Всем бросилось в глаза осунувшееся бледное лицо человека, который, казалось, уже был выше презрения, унижений и обид. Из уголка рта на рубаху стекала каплями кровь.
Заметив это, фартовые прикусили языки. Ели молча. Потом заспешили в тайгу.
Новиков невольно вздрогнул, услышав звук приближающегося вездехода из Трудового. Позади него тащился мотоцикл с охранниками.
Дородная женщина, выйдя из кабины вездехода, крикнула зычно:
— Где больной?
Врач осмотрела Тихомирова, нахмурилась, попросила помочь перенести его в кузов, оборудованный под походную больничку.

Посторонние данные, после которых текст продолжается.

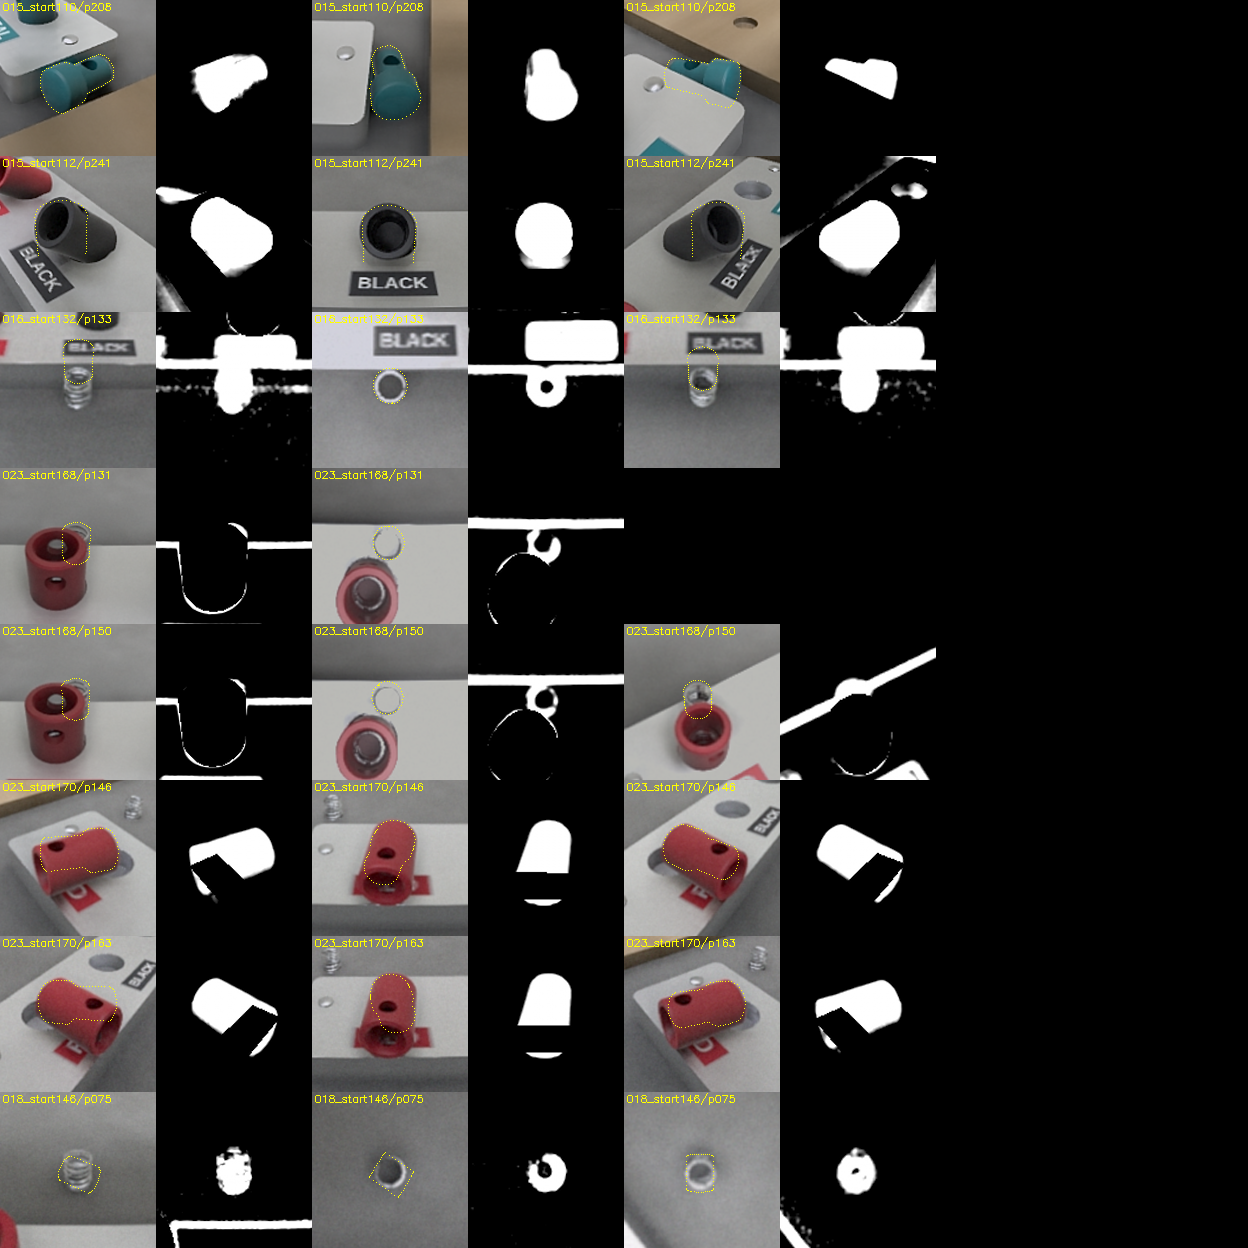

— Тяжелый больной, — сказала врач и добавила тихо: — Его нужно срочно перевезти в село. Дайте двоих людей, чтоб помогли его довезти бережливее, придержали бы на ухабах, чтоб не вывалился из носилок.
— Ванюшка! Давай сюда! А вы, ребята, за нами поезжайте. Чтобы было на чем вернуться из Трудового, — сказал Новиков охранникам и влез в вездеход.
Не видели отъезжающие, как дрожащая сухонькая рука Митрича крестила вслед их спины.
Вернулись они поздней ночью, когда условники давно спали. Лишь Митрич с Трофимычем засиделись у костра. Заговорились о своем, а может, попросту ждали охрану, чтобы узнать, как довезли человека, если довезли.